Songwriting is certainly not an easy task that anyone can pick up over the weekend like learning to play Gin Rummy. There’s a lot of technical know-how to absorb in sognwriting and even that doesn’t ensure you’ll ever have the creativity and imagination for coming up with alluring melodies, catchy rhythms and clever lyrics.

But while actually having the ability to write a good song is a hard-earned achievement, the ability to pointedly criticize a poorly written song is a universal trait in us all.

Sometimes it’s done with deliberate cruelty, with harsh-minded critics relishing pointing out couplets that are so so ill-conceived they’re destined to become a eternal punchline, but at other times it’s merely being done to point out why a certain record deserved to be ignored because… in this case anyway… the writer didn’t know which way was up.


Flirting Above With The Clouds
One of things I’ve tried to do with this site is not get too far into the weeds when it comes to musical breakdowns. There’s nothing worse than finding something written about a song or an artist you’ve been searching for only to discover you need to take a year of music classes to be able to understand the analysis. I mean, if you want to read a couple Jules Verne novels you don’t want to have to learn French first, you just hope to find a good translation.
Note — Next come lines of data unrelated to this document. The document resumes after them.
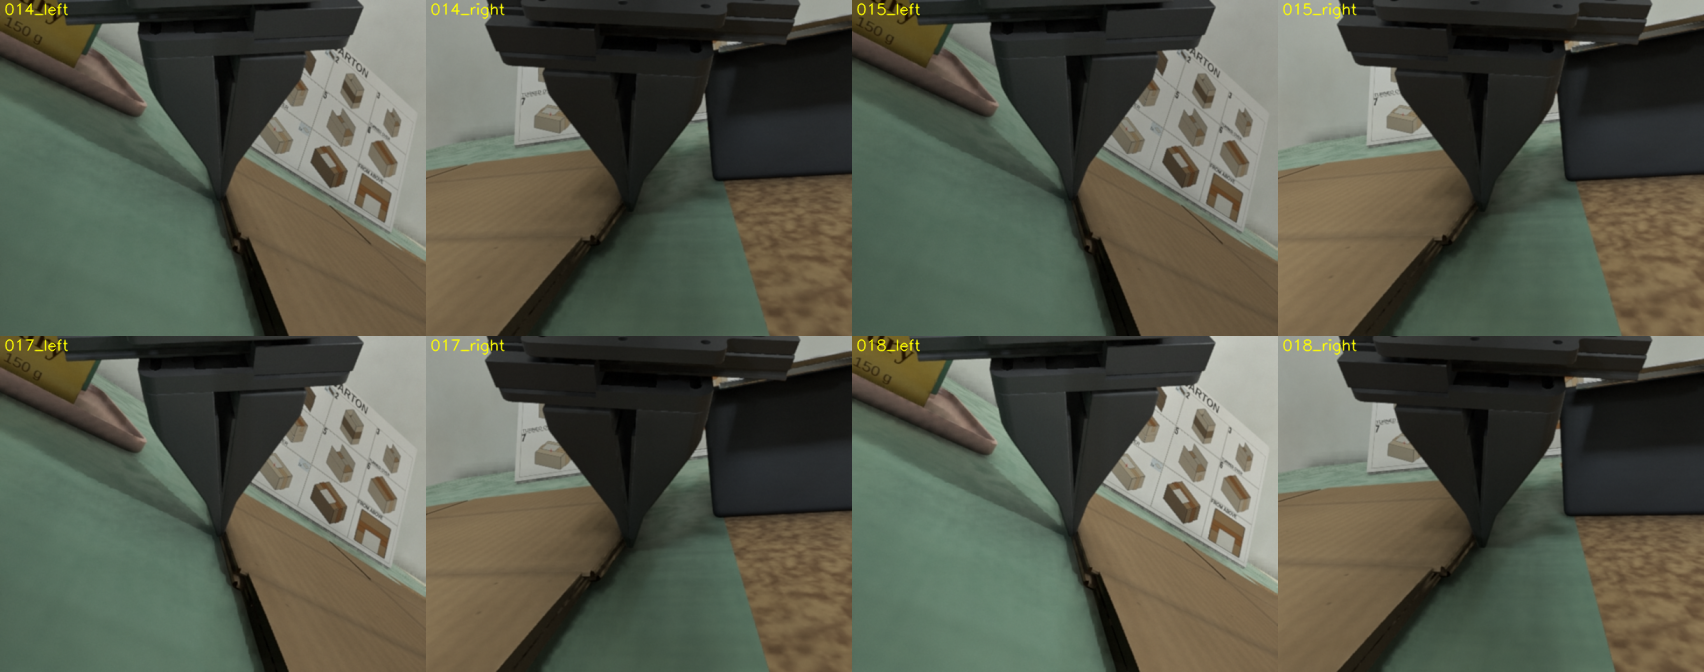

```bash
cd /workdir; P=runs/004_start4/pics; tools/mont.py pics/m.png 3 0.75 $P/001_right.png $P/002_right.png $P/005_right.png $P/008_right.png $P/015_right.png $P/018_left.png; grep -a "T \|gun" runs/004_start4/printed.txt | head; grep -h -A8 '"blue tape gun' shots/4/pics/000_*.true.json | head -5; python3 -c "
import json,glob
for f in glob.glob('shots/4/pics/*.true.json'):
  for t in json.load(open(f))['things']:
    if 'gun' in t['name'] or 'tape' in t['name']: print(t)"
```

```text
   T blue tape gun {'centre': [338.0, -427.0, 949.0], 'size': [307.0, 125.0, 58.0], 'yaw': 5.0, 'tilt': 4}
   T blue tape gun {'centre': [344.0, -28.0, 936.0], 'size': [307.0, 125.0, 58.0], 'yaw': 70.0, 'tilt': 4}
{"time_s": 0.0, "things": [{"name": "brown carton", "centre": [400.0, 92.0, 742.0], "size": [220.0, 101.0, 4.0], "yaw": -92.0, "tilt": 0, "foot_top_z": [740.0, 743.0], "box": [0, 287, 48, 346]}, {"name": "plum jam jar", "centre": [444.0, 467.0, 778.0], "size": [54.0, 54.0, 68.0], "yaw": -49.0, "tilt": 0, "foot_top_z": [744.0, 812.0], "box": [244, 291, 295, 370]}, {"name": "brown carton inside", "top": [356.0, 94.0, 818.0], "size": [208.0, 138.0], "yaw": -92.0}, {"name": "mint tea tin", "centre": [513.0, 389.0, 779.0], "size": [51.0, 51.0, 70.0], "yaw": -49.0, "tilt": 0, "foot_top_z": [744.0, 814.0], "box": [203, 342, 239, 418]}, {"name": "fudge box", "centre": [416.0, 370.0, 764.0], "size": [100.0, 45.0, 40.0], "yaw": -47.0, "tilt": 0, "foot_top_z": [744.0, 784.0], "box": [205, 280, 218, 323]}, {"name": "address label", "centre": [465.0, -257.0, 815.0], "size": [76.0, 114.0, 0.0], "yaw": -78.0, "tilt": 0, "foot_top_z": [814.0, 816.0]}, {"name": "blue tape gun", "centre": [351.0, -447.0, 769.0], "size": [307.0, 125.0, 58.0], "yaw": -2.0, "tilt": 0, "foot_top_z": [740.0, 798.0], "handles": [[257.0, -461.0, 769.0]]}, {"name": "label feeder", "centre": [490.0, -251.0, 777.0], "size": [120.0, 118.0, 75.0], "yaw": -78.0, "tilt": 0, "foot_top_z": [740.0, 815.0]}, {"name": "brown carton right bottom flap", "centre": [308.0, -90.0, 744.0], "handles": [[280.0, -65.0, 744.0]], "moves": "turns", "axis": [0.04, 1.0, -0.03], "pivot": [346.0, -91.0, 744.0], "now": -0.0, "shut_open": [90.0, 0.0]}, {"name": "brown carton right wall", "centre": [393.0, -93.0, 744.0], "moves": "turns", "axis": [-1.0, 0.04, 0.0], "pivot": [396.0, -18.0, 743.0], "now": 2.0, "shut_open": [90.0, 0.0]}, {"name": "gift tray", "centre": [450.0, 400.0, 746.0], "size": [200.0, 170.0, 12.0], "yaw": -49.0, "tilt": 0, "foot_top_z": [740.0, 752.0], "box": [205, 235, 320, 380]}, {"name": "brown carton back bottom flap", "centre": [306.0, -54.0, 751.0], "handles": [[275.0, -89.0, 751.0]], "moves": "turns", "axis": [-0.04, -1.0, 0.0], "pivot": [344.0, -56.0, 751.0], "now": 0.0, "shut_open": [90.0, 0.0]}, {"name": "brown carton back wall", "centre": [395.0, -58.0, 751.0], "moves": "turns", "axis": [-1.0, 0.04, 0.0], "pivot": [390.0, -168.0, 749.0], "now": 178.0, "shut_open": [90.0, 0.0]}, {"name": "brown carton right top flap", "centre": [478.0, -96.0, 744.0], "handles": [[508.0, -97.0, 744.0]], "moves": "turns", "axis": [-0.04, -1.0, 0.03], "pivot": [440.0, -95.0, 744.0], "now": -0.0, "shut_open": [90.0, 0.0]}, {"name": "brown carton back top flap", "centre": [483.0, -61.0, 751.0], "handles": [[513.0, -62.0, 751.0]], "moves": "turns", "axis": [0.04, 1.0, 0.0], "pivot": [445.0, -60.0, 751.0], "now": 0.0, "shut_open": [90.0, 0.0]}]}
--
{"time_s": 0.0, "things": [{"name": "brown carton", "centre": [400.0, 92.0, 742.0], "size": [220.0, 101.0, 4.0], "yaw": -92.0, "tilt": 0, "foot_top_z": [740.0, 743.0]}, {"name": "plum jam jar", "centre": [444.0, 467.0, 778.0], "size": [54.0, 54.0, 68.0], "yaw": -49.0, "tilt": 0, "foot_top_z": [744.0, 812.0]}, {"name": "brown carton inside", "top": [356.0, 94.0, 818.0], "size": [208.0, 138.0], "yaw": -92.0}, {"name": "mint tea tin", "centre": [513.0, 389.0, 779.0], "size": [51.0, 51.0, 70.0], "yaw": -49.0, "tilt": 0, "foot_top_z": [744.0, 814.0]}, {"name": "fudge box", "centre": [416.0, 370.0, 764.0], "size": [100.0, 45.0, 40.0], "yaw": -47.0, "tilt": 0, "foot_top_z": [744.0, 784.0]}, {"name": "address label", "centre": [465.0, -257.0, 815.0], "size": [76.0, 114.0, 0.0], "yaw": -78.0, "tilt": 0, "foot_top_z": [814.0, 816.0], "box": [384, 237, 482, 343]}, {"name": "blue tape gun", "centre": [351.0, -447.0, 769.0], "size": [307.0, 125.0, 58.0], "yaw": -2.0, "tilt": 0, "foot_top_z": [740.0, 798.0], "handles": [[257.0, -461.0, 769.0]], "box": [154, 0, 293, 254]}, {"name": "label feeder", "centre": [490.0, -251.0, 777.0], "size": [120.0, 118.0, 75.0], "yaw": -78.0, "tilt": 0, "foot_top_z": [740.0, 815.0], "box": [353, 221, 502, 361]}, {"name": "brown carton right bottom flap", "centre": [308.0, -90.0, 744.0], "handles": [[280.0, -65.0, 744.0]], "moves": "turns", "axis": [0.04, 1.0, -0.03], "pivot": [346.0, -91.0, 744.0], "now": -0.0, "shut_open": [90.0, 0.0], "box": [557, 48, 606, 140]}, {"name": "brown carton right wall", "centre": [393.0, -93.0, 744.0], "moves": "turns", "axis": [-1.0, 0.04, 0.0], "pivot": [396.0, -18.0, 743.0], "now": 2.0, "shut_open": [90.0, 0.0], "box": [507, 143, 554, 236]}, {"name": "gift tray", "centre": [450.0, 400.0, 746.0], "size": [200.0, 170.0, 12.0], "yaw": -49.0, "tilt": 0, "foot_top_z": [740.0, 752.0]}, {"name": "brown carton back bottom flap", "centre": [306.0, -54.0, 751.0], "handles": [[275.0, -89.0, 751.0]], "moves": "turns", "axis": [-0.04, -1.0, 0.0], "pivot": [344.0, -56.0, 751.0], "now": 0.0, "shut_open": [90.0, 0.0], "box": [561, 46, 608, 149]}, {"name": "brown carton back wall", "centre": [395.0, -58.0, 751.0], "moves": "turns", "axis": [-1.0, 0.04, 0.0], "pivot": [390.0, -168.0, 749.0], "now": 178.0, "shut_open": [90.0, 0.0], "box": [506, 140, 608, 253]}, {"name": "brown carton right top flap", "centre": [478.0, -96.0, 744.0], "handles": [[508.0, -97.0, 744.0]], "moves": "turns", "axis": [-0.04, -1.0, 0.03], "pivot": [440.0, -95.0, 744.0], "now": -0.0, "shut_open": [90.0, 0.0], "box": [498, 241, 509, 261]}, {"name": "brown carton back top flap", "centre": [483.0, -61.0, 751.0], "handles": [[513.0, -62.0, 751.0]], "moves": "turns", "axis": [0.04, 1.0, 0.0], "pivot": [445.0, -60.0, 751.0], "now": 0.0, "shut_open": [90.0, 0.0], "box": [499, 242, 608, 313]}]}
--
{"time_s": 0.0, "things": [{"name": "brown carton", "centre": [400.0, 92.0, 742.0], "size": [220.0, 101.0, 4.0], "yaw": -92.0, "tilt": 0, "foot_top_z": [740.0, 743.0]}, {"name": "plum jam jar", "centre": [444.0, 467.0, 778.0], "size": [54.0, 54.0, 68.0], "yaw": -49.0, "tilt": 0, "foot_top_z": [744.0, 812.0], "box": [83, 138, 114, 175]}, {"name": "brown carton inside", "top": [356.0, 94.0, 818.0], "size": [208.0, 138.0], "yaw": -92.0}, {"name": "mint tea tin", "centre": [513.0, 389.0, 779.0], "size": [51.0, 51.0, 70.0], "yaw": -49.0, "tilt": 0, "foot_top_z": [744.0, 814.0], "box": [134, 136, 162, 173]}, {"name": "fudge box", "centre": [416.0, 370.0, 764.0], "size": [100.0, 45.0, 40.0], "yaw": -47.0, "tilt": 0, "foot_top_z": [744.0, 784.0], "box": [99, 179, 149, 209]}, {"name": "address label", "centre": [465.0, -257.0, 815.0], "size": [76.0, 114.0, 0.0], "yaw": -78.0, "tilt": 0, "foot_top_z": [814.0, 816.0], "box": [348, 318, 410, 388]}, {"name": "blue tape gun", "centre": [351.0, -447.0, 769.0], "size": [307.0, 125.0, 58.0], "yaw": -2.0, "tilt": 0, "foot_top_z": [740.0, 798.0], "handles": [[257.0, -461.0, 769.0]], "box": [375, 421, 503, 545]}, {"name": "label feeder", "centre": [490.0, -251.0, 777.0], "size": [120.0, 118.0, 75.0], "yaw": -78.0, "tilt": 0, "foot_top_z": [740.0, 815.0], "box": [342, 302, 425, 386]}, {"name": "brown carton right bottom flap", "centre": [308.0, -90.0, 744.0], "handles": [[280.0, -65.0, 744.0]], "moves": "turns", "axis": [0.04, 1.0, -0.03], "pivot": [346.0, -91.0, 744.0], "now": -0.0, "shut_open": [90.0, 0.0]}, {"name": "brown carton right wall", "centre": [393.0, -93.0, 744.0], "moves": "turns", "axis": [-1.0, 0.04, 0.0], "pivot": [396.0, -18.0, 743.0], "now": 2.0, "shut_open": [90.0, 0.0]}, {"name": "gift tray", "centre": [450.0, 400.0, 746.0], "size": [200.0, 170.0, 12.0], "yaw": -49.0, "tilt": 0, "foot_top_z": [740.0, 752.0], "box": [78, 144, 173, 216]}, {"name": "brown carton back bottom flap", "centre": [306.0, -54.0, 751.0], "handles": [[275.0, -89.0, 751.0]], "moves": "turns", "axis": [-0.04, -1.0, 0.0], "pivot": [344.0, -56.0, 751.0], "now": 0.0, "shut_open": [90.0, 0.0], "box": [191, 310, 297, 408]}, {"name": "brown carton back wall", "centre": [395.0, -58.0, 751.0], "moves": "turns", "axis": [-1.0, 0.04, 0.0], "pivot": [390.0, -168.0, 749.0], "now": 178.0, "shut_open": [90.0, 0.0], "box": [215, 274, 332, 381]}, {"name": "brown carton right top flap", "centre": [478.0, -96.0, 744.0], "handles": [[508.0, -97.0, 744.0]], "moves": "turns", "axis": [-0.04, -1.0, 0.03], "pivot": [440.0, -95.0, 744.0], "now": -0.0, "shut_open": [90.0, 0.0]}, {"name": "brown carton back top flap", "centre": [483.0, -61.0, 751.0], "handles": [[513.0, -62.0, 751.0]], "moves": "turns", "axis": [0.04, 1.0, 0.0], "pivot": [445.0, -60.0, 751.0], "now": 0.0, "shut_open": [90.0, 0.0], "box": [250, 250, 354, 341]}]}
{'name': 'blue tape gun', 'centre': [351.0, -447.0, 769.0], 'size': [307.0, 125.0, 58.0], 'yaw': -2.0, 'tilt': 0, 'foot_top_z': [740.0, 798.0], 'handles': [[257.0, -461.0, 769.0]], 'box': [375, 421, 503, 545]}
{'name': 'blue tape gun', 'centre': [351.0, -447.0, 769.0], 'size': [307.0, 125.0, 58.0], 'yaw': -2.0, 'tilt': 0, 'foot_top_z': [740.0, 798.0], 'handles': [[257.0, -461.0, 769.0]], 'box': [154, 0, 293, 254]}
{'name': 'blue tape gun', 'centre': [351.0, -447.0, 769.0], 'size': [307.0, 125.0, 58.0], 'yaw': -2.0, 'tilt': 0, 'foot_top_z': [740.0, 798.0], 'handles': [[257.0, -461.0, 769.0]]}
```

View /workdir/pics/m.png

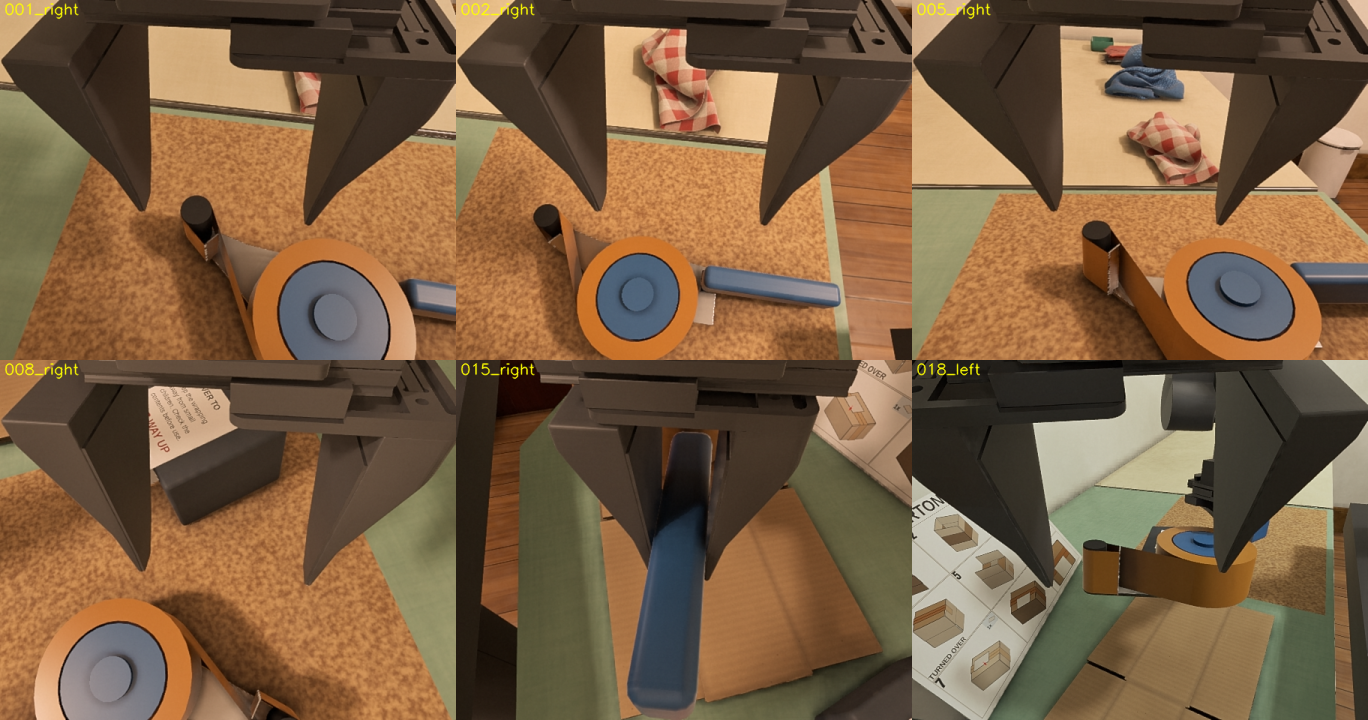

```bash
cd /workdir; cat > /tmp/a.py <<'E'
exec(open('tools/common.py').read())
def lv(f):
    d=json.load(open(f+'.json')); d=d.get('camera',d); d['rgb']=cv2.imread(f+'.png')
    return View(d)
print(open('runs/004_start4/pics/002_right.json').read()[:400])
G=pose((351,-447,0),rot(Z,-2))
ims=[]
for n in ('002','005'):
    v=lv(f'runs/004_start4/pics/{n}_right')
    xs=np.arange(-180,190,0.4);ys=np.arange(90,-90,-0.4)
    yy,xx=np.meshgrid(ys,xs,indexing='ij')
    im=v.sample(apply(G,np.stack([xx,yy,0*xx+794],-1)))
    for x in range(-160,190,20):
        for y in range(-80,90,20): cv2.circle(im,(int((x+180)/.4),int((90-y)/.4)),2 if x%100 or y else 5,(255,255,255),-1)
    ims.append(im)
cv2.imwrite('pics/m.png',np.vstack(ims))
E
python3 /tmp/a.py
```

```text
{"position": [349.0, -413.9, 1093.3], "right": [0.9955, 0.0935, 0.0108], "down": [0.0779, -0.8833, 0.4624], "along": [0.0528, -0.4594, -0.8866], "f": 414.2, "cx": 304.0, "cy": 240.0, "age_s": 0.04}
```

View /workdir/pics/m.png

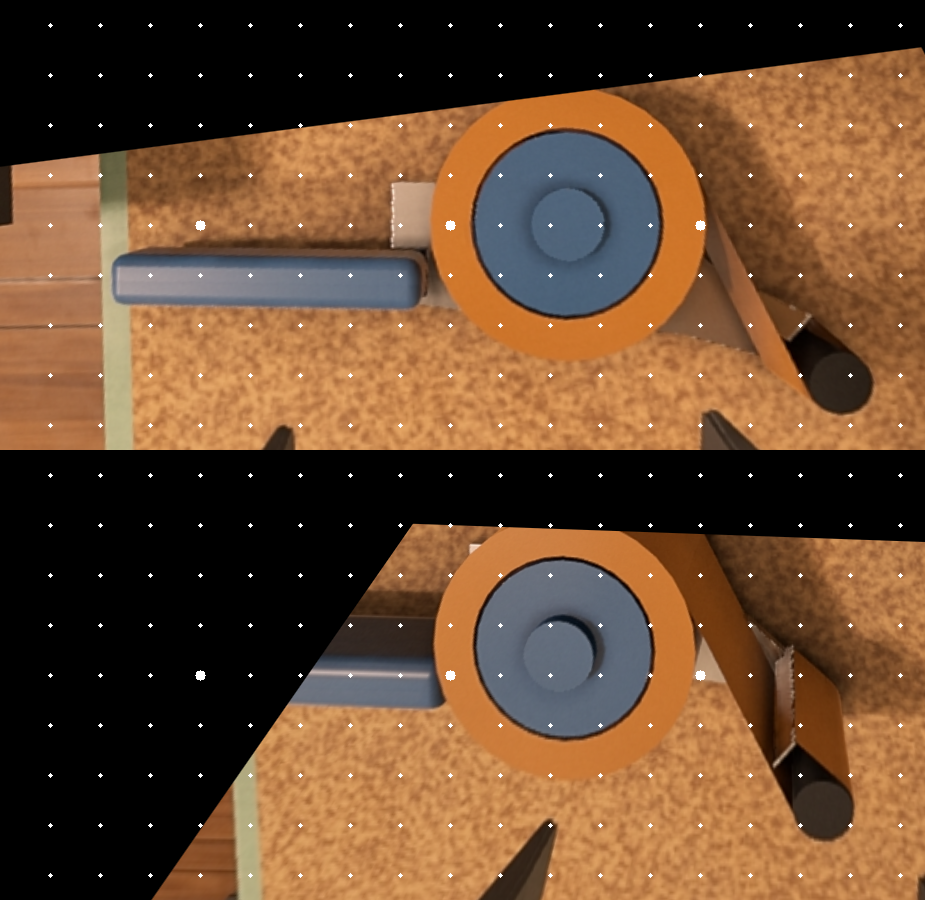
So for better or worse we try and keep things simple and sidestep any technical aspects beyond layman’s terms… but Moonlight demands a little more descriptive analysis to show where it goes wrong.

The songwriter was Albert Rein, which might be someone Jubilee Records Jerry Blaine owed a favor to for all I know because I can’t find other songs he penned, not that I looked very hard for fear of finding more to criticize.

However much experience he had though the song he pens here seemed suited for The Orioles on the surface – ponderously slow with a wistful dreaminess, maybe a little more optimistic than most of their canon but certainly within the basic framework they made their names on the last two years.

Now we can rail against their habit of going back to the same stylistic well time and time again all we want but it’s not the repetitive sonic ambiance we’re complaining about in this case, but rather the basic construction of the song itself, specifically how Rein seems confused about just how to convey the more optimistic mood his lyrics use while working with a template that was usually called upon to emphasize emotional distress and sadness.

Making The Waters Warm
Songs of course are made up of notes… different notes, otherwise you’d be singing the exact same thing for three minutes which has a tendency to get annoying after just three seconds or so. There are high notes and low notes and the variance between them, and which ones get chosen for the specific sequence of the song, are what creates the melody.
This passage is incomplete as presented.